REPUBLIKA.CO.ID, JAKARTA -- Rapat Dewan Gubernur (RDG) Bank Indonesia (BI) yang dilakukan kemarin (13/2) memutuskan untuk mempertahankan BI rate pada 7,5 persen.
Sejak Juni 2013, suku bunga acuan tersebut telah naik sebesar 175 basis poin (bps). Alasan apa yang mendasari dipertahankannya BI rate bulan ini?
Deputi Gubernur BI Perry Warjiyo mengatakan, bauran kebijakan BI diarahkan untuk mengontrol inflasi dan mengarahkan defisit transaksi berjalan ke tingkat yang sehat. Namun di satu sisi BI harus menjaga stabilisasi agar dampak terhadap perlambatan pertumbuhan domestik tak terlalu besar.
Hasil dari bauran kebijakan yang telah diambil BI telah menunjukan penurunan yang lebih cepat. Defisit transaksi berjalan pada triwulan IV-2013 menurun tajam menjadi 1,98 persen dari PDB. Inflasi Januari sebesar 1,07 persen pun dianggap belum mengganggu pencapaian target inflasi 2014 sebesar 4,5 ± 1 persen.
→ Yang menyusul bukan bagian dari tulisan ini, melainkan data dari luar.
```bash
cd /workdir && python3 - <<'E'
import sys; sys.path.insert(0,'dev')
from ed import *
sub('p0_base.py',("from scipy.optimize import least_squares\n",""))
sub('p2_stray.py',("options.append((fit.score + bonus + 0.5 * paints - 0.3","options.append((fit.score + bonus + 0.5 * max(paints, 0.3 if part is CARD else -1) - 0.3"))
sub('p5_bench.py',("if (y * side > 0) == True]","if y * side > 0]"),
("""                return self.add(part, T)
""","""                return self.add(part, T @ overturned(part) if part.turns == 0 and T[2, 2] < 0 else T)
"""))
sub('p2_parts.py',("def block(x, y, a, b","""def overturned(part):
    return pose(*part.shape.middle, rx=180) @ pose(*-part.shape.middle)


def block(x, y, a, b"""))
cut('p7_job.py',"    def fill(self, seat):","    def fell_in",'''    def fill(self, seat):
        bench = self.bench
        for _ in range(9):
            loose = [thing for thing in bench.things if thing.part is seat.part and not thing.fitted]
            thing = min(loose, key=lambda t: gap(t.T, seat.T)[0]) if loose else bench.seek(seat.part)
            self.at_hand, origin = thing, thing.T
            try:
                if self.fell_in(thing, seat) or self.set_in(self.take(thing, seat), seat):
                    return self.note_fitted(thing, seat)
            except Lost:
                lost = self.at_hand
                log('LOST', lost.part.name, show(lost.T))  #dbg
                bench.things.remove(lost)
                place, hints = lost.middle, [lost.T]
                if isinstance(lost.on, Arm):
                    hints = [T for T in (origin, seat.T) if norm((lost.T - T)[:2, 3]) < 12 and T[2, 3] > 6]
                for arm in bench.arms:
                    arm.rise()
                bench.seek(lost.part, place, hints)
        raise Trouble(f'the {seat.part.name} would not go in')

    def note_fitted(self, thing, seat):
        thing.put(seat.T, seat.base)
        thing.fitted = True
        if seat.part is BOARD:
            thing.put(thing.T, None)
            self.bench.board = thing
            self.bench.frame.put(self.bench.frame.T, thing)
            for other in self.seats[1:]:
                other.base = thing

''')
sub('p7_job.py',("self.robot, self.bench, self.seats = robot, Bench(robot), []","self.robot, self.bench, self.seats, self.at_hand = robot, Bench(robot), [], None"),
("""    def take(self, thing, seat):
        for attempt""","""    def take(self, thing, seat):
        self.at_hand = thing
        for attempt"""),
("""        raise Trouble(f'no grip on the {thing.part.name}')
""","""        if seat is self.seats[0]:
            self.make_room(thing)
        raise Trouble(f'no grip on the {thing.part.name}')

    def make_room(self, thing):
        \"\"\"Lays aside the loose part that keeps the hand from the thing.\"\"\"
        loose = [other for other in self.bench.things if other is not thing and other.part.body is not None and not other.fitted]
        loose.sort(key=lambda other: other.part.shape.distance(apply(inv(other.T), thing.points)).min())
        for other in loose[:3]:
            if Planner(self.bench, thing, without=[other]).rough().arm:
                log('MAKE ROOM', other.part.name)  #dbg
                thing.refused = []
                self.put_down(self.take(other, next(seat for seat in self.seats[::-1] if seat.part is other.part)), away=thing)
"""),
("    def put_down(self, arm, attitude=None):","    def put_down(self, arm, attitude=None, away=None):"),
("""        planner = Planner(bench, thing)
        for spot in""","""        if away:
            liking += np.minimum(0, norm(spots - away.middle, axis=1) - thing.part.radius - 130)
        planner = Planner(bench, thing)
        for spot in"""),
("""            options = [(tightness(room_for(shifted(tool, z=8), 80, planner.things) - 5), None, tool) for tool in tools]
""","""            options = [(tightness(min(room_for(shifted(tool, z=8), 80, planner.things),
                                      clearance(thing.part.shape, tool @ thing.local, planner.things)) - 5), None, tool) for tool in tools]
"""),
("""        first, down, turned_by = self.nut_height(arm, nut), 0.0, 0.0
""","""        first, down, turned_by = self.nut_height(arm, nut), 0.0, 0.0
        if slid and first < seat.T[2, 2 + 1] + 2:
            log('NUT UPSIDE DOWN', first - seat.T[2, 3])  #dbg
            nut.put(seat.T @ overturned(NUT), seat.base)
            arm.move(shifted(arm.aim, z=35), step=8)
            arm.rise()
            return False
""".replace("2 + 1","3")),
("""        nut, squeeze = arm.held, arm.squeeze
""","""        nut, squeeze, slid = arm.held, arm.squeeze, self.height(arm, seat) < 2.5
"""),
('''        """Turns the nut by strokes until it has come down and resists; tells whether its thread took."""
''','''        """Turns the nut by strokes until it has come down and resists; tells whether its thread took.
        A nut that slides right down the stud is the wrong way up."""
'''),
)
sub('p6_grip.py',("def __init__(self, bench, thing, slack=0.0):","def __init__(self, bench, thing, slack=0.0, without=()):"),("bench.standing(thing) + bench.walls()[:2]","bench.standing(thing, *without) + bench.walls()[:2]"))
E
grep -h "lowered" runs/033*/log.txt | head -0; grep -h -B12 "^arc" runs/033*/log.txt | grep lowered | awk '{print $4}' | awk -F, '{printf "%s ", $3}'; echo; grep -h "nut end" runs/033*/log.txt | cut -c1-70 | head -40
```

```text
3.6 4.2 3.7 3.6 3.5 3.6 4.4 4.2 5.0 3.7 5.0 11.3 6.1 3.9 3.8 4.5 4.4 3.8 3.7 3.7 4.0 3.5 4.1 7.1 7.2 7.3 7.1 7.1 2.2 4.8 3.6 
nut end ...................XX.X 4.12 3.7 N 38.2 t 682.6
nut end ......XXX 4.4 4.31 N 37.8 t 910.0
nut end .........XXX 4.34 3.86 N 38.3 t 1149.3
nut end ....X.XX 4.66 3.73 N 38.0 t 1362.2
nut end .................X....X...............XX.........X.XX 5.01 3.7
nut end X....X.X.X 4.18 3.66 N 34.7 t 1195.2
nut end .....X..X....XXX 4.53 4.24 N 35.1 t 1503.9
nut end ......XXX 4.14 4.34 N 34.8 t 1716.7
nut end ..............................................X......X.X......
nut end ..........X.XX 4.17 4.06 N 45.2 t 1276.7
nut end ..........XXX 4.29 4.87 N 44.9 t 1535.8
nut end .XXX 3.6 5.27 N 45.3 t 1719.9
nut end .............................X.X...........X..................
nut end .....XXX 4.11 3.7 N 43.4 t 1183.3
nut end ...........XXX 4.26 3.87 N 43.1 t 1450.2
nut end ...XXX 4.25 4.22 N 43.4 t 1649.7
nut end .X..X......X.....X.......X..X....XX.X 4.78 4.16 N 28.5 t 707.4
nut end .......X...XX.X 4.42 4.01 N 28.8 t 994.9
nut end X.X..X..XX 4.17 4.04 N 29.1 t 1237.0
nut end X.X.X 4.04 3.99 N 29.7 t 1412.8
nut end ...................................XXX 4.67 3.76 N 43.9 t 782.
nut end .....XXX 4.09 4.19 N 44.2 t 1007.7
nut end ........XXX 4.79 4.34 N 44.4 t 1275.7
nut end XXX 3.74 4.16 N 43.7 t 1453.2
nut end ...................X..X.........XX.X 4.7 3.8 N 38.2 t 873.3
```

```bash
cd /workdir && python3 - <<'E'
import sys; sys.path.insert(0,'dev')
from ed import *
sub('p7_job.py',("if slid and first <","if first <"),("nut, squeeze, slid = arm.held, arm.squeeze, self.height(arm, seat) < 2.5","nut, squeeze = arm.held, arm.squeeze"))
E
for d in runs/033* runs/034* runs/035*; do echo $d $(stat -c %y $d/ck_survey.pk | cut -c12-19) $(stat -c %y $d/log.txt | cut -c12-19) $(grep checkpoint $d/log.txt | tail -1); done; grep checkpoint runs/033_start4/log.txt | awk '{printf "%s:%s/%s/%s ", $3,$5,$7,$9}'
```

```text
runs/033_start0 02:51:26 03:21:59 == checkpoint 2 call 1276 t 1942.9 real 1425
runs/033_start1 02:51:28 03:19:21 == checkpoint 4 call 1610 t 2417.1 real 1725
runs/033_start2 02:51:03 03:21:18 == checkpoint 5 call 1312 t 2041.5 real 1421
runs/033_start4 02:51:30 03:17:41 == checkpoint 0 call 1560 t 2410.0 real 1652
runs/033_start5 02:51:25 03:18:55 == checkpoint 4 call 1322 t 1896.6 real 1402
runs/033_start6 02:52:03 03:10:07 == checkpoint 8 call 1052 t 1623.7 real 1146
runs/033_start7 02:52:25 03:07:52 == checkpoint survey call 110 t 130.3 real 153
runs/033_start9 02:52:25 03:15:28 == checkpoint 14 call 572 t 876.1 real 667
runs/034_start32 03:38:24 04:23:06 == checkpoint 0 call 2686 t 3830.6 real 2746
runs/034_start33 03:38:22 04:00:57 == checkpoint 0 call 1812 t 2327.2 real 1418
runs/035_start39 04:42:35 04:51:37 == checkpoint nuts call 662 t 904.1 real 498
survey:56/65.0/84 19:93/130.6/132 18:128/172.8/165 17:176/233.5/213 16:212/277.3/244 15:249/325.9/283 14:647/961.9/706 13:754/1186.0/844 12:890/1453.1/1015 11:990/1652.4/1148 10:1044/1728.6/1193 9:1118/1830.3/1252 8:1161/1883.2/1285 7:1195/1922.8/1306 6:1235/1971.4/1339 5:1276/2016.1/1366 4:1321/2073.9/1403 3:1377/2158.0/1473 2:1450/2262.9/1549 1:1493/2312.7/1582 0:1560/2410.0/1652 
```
Kendati inflasi dan defisit sudah cukup terkendali, dampak terhadap pertumbuhan ekonomi tidak terlalu besar. Pertumbuhan ekonomi 2013 sebesar 5,78 persen, di atas ekspektasi BI. "Kita mengawal inflasi turun dan defisit transaksi berjalan yang turun. Dengan bauran kebijakan yang kita tempuh, arahnya sudah mengarah ke sana sehingga kita katakan, sampai saat ini tidak ada keperluan untuk menambah gas lagi," ujar Perry.
Perry yakin tren penurunan defisit transaksi berjalan akan berlanjut pada 2014. Pasalnya, ekspor nonmigas membaik karena permintaan Jepang dan AS meningkat. Harga barang-barang ekspor Indonesia seperti tekstil, produk kimia dan mesin peralatan tercatat menggembirakan.
"Ini memperkuat keyakinan kita defisit akan menurun meskipun scara kuartal ke kuartal ada musimnya. Kuartal 1 rendah. Kuartal 2 tinggi. Lalu menurun di kuartal 3 dan 4," ujarnya.
Mengenai kebijakan bulan depan, Perry mengatakan BI akan terus memantau. Ia mengaku tidak bisa memprediksi apa yang akan terjadi ke depannya. Salah satu yang akan dipantau adalah kebijakan Bank Sentral AS, Federal Reserve.
Pemantauan dilakukan agar inflasi dapat mencapai target dan defisit transaksi berjalan dapat ditekan hingga 2 persen dari PDB.